La popolarità di Laura Betti fu importante, ma mai vasta, consumata dal consenso trasversale. Popolarità che, va detto, non andò mai cercando forzando la mano, ma disegnando una parabola inedita tra esplosività e gioco a celarsi. Seppe intrecciare linguaggi differenti come il cabaret, la canzone, il teatro, il cinema, la rivista. Era profondamente anarchica nello stile, che era solo il suo e tale rimase, nonostante l’incontro con Pier Paolo Pasolini le avesse cambiato l’esistenza.

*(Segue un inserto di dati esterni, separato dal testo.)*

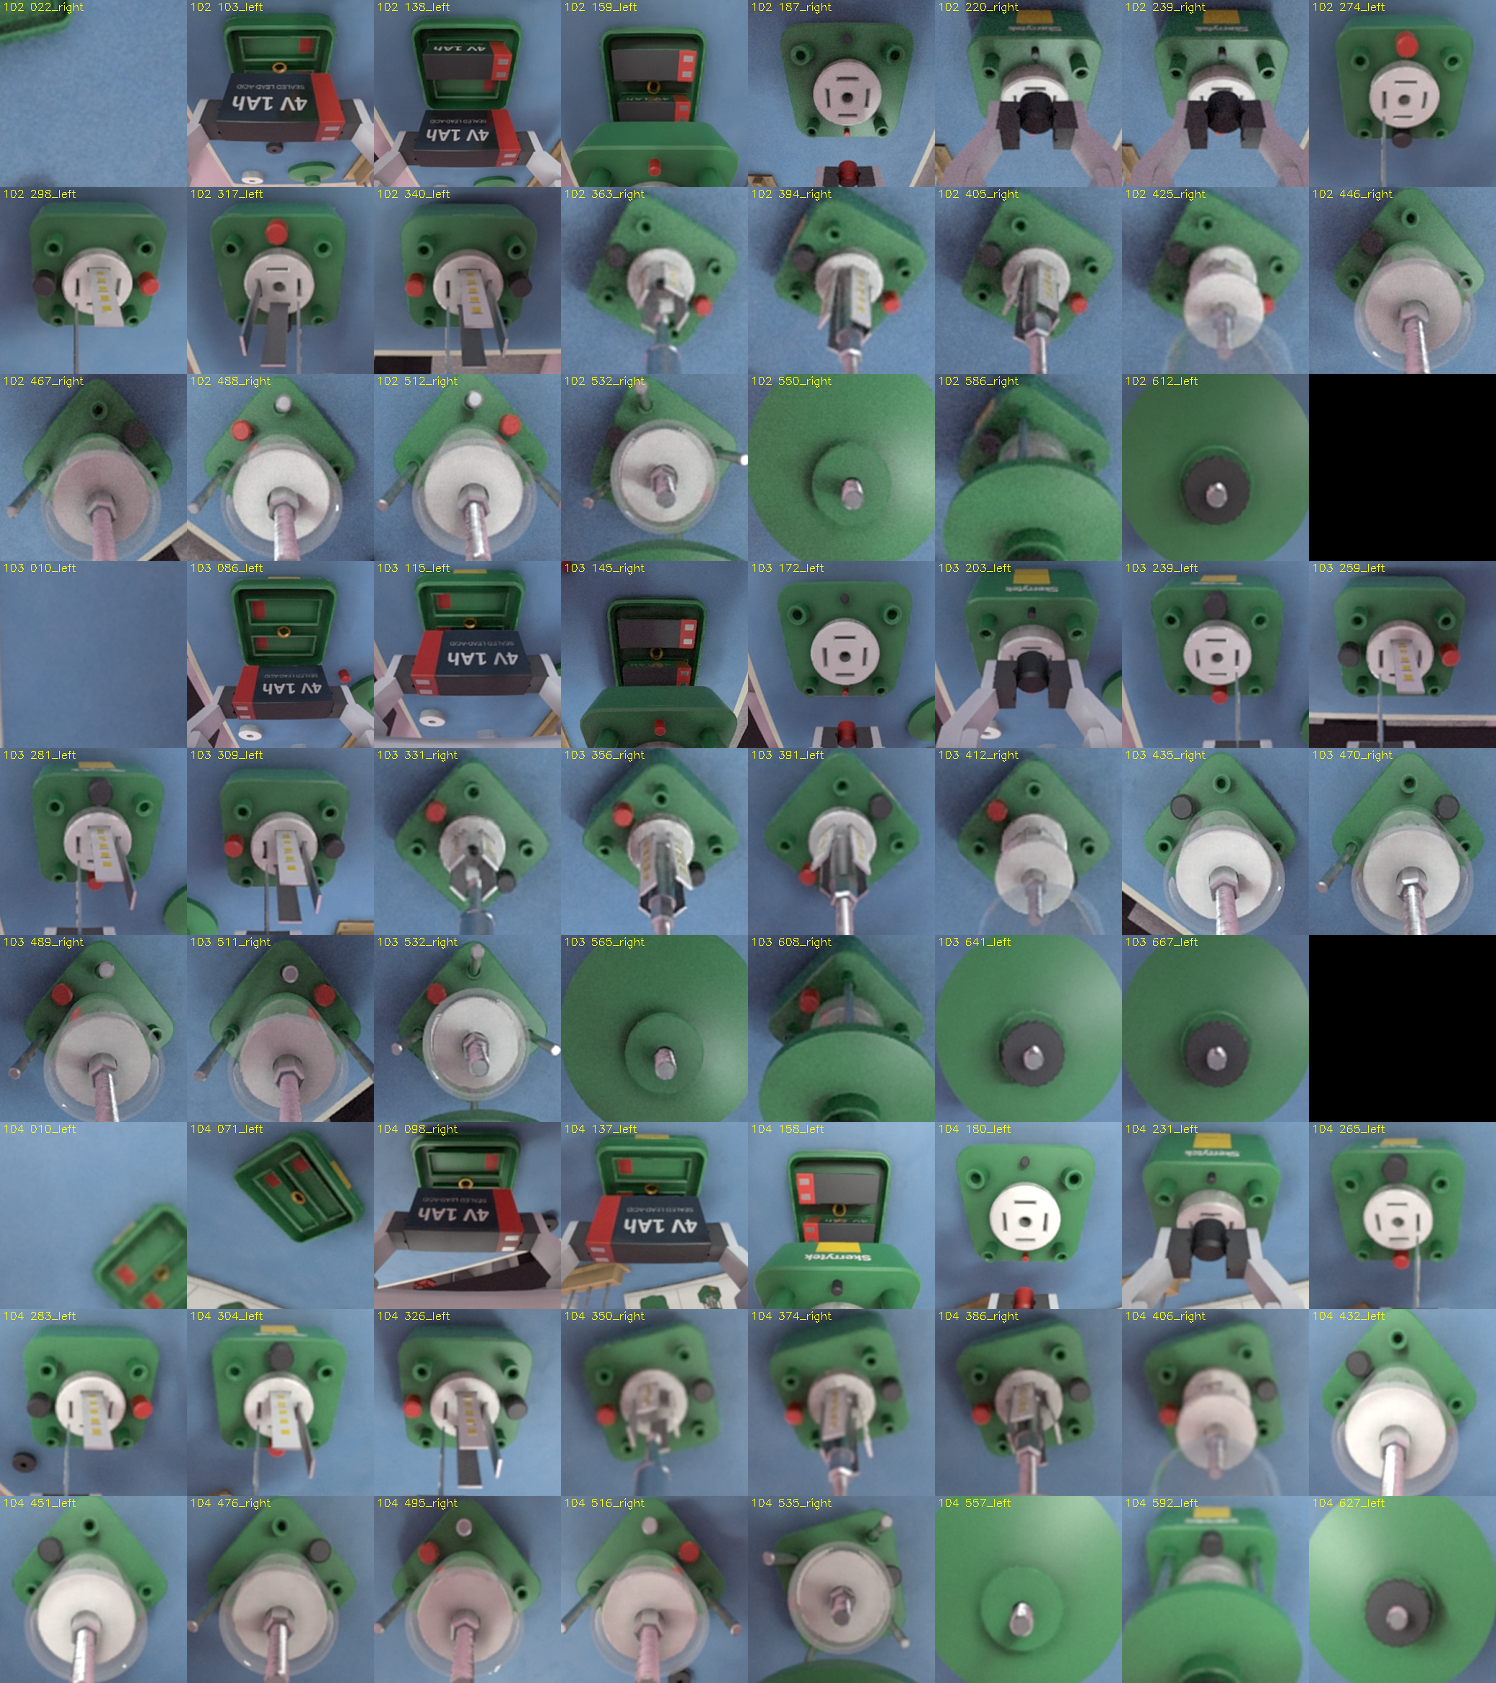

Disse di lui: “Fino ad allora, la mia vita non era stata altro che un’abitudine. Lui è diventato la mia vita”. Ricambiò questa stima e questo affetto diventando custode autentica della sua memoria (guardate, se potete, ‘Una disperata vitalità’, di Mario Mrtone, documentario, per capire l’emotività profonda di questa missione).
Ebbe ruoli fuori dai canoni e per questo è stata difficilmente inquadrabile in un’epoca, la sua, in cui ancora esisteva un certo 'divismo', con il quale seppe anche giocare e si divertirsi grazie ad un piglio ironico e autoironico non indifferente. Una donna che ha vissuto tra provocazione, ma anche bisogno di amore necessario che si palesava nella sue interpretazioni. Caschetto platino, occhi truccati come due virgole verso le tempie, liti violente, passioni. In quel periodo di salotti e Via Veneto era a suo modo una prima donna. Per tutta la vita si è fatta guidare dall’istinto, dall’innocenza. Oscillava tra sensazioni, pulsioni e sentimenti. Ordine e disordine, a suo modo. Non fu mai scontata. Mai.
Dal 1983 è stata ideatrice e direttrice del Fondo Pier Paolo Pasolini, che per più di vent'anni ha avuto sede a Roma. Nel 2003 creò, presso la biblioteca della Cineteca di Bologna, il Centro Studi Archivio Pier Paolo Pasolini, nel quale trasferì, non senza polemiche con l'amministrazione capitolina, tramite donazione, tutta la documentazione raccolta: più di mille volumi e altro materiale inerente all'opera di P.P.P.
Oggi Laura Betti riposa al Cimitero della Certosa di Bologna, nella tomba di famiglia. “Sono comunque un’attrice – aveva detto - ed ho una necessità fisica di perdermi nel profondo degli intricati corridoi dove si inciampa tra le bave depositate da alieni, tele di ragno luminose e mani, mani che ti spingono verso i buchi neri screziati da lampi di colore, infiniti, dove sbattono qua e là le mie pulsioni forse dimenticate da sempre oppure taciute... per poi ritrovare l’odore della superficie e rituffarmi nel sole dei proiettori, nuova, altra”. Moravia la definì un’artista che appartiene “alla tradizione dei grandi solitari, dei fantasisti più insoliti”.
La sua intelligenza critica è stata indiscutibile. Fino alla fine. Che poi fine, per personaggi come lei, non è mai.